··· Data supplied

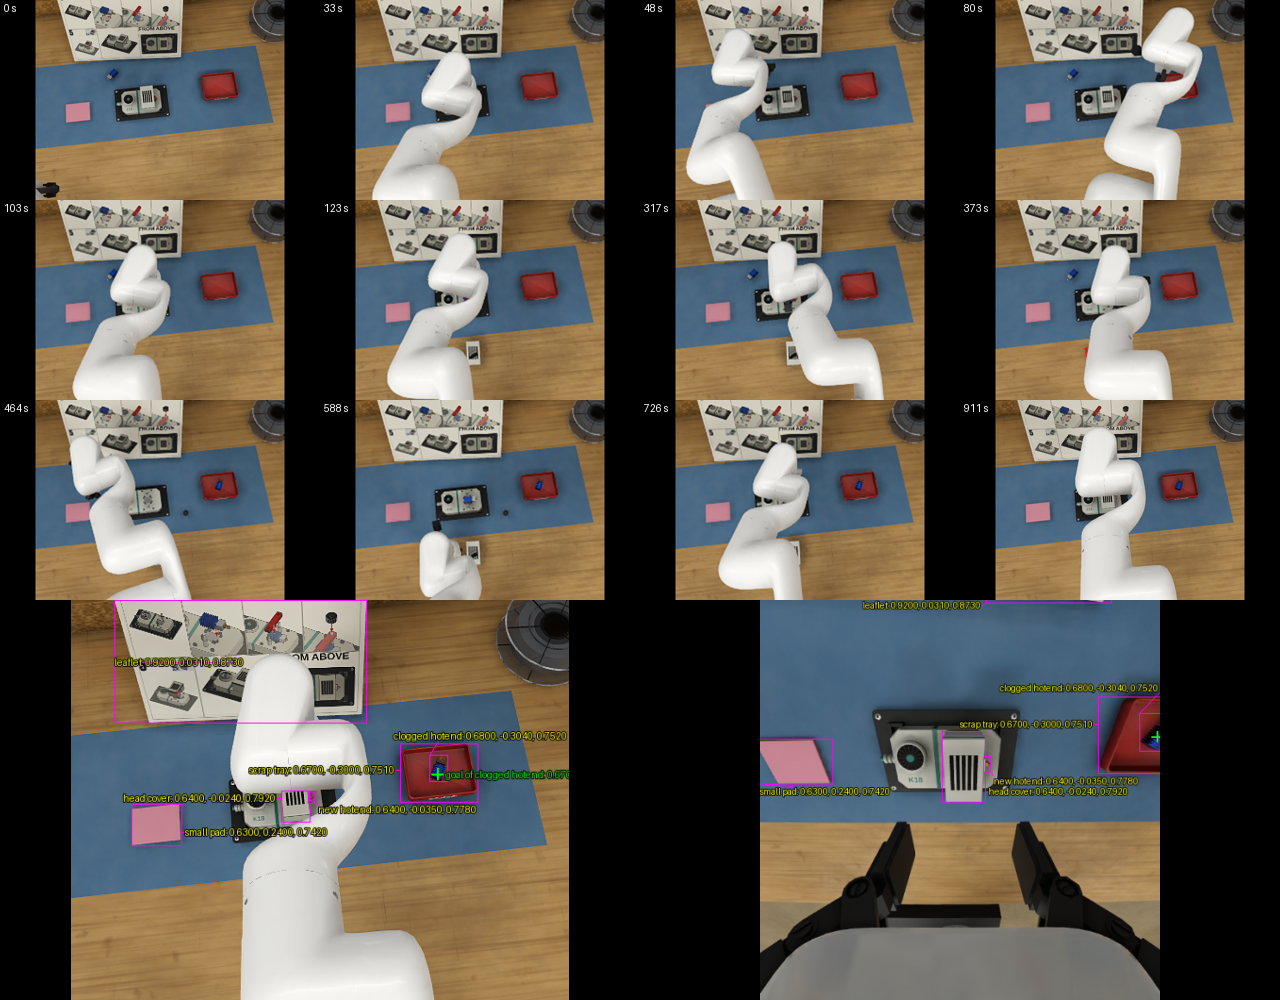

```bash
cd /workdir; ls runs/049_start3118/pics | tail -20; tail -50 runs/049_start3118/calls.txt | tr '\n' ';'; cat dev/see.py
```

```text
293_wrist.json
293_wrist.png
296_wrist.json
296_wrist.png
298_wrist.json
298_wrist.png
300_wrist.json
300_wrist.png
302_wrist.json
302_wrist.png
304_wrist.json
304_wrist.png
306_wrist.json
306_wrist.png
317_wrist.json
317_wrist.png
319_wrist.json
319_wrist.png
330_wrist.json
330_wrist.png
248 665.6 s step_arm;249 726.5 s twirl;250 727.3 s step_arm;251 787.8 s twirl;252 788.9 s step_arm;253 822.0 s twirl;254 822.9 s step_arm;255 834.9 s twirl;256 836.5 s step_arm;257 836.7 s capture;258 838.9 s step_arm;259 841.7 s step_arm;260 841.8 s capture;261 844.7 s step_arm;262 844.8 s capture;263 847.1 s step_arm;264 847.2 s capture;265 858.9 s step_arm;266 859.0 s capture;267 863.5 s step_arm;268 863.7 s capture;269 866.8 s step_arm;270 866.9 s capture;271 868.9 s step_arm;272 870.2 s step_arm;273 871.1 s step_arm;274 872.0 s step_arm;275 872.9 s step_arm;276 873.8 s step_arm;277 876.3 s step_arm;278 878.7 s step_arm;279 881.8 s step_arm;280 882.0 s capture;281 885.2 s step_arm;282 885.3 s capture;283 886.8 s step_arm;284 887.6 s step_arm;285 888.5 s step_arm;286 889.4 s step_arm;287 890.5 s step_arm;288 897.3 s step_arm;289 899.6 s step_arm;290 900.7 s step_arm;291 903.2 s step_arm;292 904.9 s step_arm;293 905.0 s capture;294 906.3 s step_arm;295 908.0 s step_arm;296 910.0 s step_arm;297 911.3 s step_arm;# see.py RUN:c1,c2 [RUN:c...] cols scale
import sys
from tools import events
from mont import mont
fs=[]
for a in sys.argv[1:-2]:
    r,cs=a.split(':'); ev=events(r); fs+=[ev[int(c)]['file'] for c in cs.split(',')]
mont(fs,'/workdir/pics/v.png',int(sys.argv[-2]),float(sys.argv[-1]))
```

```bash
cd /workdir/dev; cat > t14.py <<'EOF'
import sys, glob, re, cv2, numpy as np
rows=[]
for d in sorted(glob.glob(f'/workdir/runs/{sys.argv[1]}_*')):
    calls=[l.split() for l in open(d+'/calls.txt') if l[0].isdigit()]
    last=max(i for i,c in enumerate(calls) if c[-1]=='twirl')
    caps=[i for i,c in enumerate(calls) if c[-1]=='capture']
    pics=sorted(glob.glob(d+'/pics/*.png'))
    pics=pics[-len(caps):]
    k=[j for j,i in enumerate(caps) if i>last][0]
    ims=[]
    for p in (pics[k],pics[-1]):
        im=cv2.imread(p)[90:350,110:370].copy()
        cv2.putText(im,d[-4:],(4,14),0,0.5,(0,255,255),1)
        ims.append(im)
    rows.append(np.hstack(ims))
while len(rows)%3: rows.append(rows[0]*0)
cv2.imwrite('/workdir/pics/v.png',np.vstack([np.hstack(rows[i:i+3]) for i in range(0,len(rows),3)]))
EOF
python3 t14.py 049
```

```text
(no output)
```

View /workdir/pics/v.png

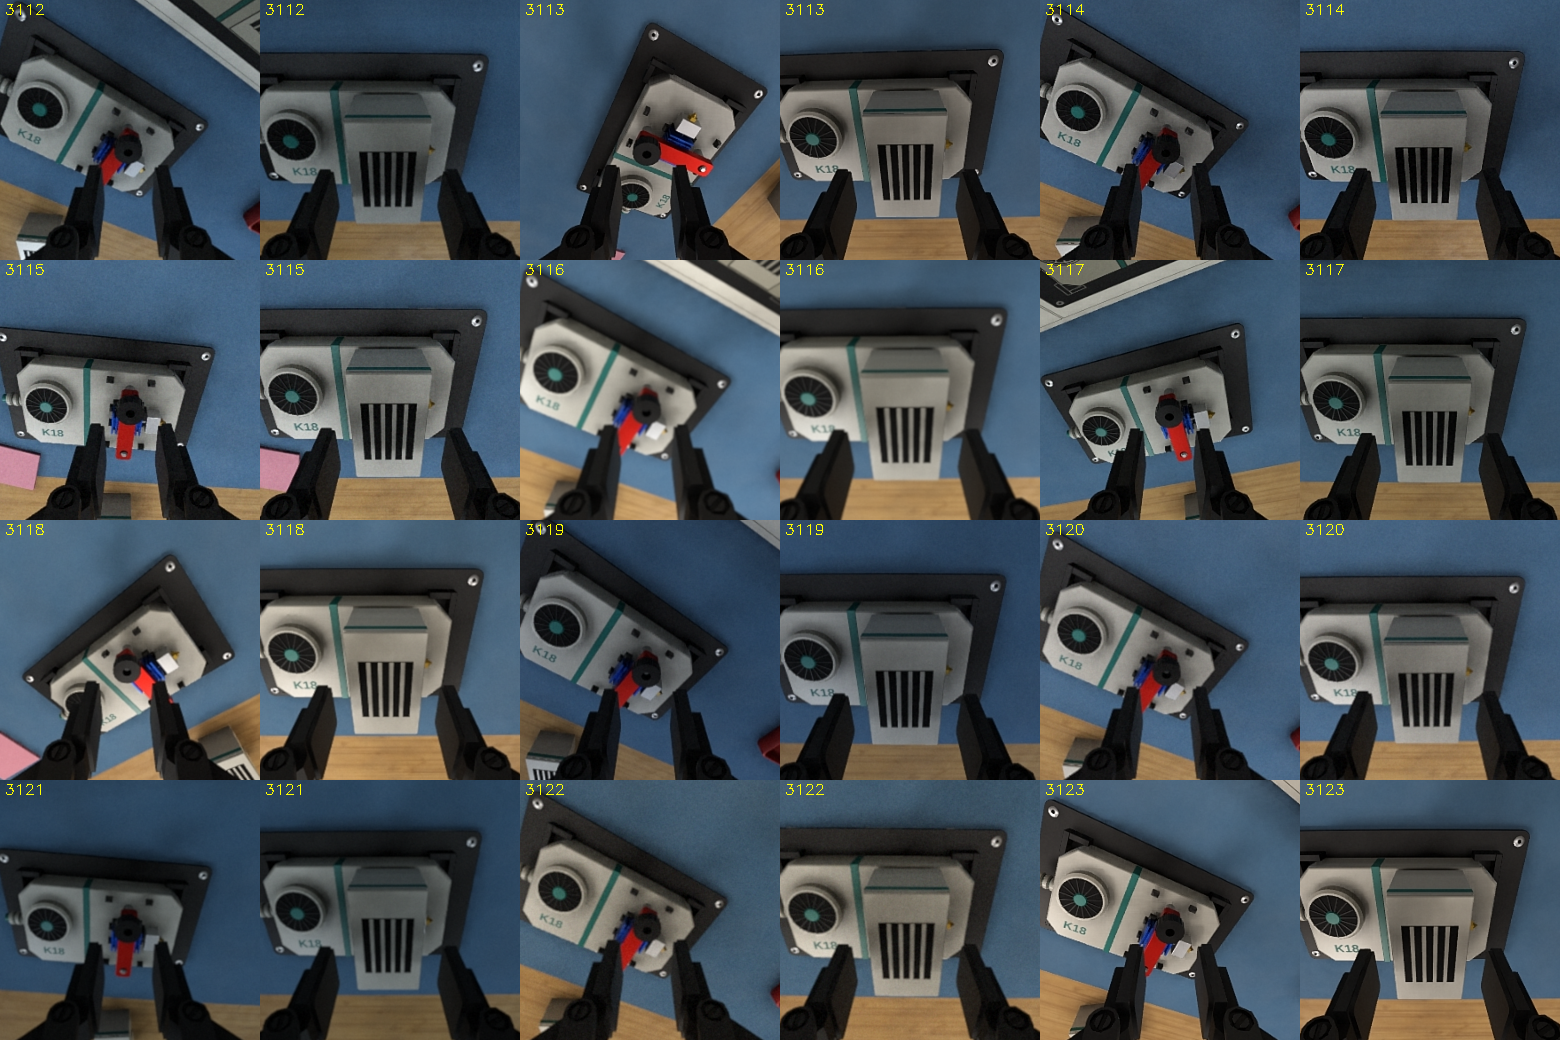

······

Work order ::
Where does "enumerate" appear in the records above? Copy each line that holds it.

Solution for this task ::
    last=max(i for i,c in enumerate(calls) if c[-1]=='twirl')
    caps=[i for i,c in enumerate(calls) if c[-1]=='capture']
    k=[j for j,i in enumerate(caps) if i>last][0]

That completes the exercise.